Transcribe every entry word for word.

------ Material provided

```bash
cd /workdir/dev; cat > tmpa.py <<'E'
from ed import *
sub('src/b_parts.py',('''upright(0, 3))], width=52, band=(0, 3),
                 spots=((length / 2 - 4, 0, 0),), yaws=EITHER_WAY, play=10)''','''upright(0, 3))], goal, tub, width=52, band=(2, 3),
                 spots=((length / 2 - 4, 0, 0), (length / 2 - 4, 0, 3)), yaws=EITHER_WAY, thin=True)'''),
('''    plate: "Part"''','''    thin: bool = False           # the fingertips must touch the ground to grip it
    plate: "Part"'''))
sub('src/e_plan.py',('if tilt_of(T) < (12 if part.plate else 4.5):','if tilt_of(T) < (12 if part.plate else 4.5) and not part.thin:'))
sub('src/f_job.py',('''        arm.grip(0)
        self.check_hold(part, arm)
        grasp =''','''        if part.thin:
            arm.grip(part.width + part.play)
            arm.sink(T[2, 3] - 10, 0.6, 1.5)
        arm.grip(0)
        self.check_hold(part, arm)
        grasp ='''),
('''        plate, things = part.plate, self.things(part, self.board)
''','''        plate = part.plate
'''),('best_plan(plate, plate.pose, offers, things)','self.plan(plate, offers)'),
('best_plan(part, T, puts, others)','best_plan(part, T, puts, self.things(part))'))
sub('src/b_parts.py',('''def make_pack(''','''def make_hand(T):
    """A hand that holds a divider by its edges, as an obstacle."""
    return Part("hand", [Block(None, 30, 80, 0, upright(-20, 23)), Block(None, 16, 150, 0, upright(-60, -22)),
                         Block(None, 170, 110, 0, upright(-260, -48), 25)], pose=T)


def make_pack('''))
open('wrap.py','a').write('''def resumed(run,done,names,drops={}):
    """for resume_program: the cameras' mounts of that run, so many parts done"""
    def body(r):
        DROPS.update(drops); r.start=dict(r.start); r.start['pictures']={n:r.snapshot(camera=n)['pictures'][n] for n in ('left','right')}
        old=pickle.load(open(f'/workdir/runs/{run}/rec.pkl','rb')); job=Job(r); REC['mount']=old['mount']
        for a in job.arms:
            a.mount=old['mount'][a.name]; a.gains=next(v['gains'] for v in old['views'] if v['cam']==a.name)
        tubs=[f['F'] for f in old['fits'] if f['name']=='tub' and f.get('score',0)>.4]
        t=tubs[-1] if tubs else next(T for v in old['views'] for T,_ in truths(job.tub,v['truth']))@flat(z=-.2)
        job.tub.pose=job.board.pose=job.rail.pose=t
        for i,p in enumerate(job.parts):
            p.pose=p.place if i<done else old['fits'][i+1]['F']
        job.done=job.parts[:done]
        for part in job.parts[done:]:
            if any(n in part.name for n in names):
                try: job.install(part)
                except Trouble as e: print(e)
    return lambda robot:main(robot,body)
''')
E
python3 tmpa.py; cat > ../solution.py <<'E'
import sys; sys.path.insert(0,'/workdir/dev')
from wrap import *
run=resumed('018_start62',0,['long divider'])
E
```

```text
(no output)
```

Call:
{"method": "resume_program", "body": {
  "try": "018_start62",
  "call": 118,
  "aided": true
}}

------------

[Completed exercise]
```bash
cd /workdir/dev; cat > tmpa.py <<'E'
from ed import *
sub('src/b_parts.py',('''upright(0, 3))], width=52, band=(0, 3),
                 spots=((length / 2 - 4, 0, 0),), yaws=EITHER_WAY, play=10)''','''upright(0, 3))], goal, tub, width=52, band=(2, 3),
                 spots=((length / 2 - 4, 0, 0), (length / 2 - 4, 0, 3)), yaws=EITHER_WAY, thin=True)'''),
('''    plate: "Part"''','''    thin: bool = False           # the fingertips must touch the ground to grip it
    plate: "Part"'''))
sub('src/e_plan.py',('if tilt_of(T) < (12 if part.plate else 4.5):','if tilt_of(T) < (12 if part.plate else 4.5) and not part.thin:'))
sub('src/f_job.py',('''        arm.grip(0)
        self.check_hold(part, arm)
        grasp =''','''        if part.thin:
            arm.grip(part.width + part.play)
            arm.sink(T[2, 3] - 10, 0.6, 1.5)
        arm.grip(0)
        self.check_hold(part, arm)
        grasp ='''),
('''        plate, things = part.plate, self.things(part, self.board)
''','''        plate = part.plate
'''),('best_plan(plate, plate.pose, offers, things)','self.plan(plate, offers)'),
('best_plan(part, T, puts, others)','best_plan(part, T, puts, self.things(part))'))
sub('src/b_parts.py',('''def make_pack(''','''def make_hand(T):
    """A hand that holds a divider by its edges, as an obstacle."""
    return Part("hand", [Block(None, 30, 80, 0, upright(-20, 23)), Block(None, 16, 150, 0, upright(-60, -22)),
                         Block(None, 170, 110, 0, upright(-260, -48), 25)], pose=T)


def make_pack('''))
open('wrap.py','a').write('''def resumed(run,done,names,drops={}):
    """for resume_program: the cameras' mounts of that run, so many parts done"""
    def body(r):
        DROPS.update(drops); r.start=dict(r.start); r.start['pictures']={n:r.snapshot(camera=n)['pictures'][n] for n in ('left','right')}
        old=pickle.load(open(f'/workdir/runs/{run}/rec.pkl','rb')); job=Job(r); REC['mount']=old['mount']
        for a in job.arms:
            a.mount=old['mount'][a.name]; a.gains=next(v['gains'] for v in old['views'] if v['cam']==a.name)
        tubs=[f['F'] for f in old['fits'] if f['name']=='tub' and f.get('score',0)>.4]
        t=tubs[-1] if tubs else next(T for v in old['views'] for T,_ in truths(job.tub,v['truth']))@flat(z=-.2)
        job.tub.pose=job.board.pose=job.rail.pose=t
        for i,p in enumerate(job.parts):
            p.pose=p.place if i<done else old['fits'][i+1]['F']
        job.done=job.parts[:done]
        for part in job.parts[done:]:
            if any(n in part.name for n in names):
                try: job.install(part)
                except Trouble as e: print(e)
    return lambda robot:main(robot,body)
''')
E
python3 tmpa.py; cat > ../solution.py <<'E'
import sys; sys.path.insert(0,'/workdir/dev')
from wrap import *
run=resumed('018_start62',0,['long divider'])
E
```

```text
(no output)
```

Call:
{"method": "resume_program", "body": {
  "try": "018_start62",
  "call": 118,
  "aided": true
}}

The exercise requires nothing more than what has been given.